Unique value proposition in MedTech, why can't we do it right?

Your unique value proposition is the core of your sales and marketing and yet, what most companies are pushing is neither unique nor about value. This problem is not unique to MedTech, it seems to be prevalent in all industries where the marketing is mostly traditional.

In this article, we explore how buyers have changed in the last 2 decades, leaving MedTech companies unfit to compete for buyers’ attention, and how we can adapt.
If you’ve been in this industry for more than 20 minutes, you’ve probably heard that the healthcare industry has changed and that hospitals and doctors are not looking for solutions anymore, that they are out of money, etc.

While this might be true, it is also true for the clients of most industries and yet, some are thriving.

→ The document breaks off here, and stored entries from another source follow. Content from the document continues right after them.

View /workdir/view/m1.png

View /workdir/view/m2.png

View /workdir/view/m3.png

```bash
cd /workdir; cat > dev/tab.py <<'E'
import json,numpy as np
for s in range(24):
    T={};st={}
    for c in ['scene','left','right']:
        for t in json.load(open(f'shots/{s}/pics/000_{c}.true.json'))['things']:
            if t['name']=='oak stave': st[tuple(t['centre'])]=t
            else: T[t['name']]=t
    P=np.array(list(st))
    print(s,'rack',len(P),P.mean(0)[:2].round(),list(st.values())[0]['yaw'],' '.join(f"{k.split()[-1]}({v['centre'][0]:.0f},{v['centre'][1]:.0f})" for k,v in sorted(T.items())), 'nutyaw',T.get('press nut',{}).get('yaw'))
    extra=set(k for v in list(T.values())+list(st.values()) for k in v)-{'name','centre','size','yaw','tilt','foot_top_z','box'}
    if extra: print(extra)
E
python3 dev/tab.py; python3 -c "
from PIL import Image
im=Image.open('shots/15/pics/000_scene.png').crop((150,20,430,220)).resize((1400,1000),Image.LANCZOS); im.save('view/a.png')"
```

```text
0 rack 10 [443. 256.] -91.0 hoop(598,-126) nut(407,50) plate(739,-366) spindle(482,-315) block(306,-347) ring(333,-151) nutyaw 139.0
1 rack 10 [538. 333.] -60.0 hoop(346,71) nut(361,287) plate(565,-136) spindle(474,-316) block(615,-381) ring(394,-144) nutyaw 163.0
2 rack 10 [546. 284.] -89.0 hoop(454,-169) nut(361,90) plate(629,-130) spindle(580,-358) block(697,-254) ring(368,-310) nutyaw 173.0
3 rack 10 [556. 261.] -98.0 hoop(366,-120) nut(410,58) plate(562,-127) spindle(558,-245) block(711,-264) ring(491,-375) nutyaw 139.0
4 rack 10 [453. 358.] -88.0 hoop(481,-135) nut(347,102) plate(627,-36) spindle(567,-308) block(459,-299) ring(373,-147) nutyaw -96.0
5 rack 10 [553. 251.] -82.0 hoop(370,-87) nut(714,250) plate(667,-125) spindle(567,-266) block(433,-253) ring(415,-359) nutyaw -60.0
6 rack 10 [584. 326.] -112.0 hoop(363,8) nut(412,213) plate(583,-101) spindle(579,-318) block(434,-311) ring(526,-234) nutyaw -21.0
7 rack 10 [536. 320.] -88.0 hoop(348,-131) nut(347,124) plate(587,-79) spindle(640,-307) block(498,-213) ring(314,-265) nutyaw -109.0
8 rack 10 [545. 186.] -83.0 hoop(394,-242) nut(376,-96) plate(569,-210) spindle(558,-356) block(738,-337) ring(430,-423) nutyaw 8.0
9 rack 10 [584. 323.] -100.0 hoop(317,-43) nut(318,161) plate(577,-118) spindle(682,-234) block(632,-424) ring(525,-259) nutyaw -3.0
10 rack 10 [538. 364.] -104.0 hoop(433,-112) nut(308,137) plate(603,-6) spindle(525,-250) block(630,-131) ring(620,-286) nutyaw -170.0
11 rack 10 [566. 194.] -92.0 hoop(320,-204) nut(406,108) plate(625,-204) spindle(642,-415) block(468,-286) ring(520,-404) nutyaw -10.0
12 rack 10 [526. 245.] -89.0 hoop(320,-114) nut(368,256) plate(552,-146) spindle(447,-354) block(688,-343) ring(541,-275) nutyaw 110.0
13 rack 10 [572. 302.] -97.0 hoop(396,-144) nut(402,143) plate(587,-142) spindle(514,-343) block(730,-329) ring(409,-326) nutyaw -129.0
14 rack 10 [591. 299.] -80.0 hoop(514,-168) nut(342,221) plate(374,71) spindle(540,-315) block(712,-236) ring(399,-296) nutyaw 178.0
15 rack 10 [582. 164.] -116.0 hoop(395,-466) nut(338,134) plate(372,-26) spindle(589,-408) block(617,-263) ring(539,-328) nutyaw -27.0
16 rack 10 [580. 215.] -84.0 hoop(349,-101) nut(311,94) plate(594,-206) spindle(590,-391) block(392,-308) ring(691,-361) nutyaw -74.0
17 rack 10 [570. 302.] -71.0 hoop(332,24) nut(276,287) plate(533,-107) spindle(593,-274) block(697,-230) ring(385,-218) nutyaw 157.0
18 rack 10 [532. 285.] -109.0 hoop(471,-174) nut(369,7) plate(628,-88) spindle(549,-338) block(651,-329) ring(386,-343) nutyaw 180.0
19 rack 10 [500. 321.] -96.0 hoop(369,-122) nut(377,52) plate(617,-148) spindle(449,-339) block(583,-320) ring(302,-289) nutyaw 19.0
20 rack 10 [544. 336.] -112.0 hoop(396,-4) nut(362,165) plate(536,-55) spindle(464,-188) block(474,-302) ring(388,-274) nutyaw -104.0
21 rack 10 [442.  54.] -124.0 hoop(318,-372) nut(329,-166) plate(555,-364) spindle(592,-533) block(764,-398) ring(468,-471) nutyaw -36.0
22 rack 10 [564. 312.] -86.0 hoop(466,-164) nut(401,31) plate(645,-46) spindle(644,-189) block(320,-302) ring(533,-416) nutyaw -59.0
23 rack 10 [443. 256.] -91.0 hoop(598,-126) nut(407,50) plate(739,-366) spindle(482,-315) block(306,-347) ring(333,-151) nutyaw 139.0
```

So what has changed, and how do they thrive?

Let’s start with what has changed.

Marketing has evolved drastically:
We used to have more control on the level of marketing we consumed and that exploded when the internet became widespread and the smartphone later arrived.
You want to see your friends' pictures, ad, you want to connect with a potential partner, ad, you want to watch the instruction video for your new dishwasher, ad.

We are now exposed to more than 10,000 ads per day, 4 times more than 20 years ago.

So what did companies do to stand out? They adapted with better messages, more targeted than ever. Targeting is the root of value since the value of anything only exists in the eyes of someone. This way successful companies were able to articulate clearly to buyers how they would get value by purchasing their product. And we loved it so much that we stopped being able to translate features into value, relying on companies or third parties to tell us the value.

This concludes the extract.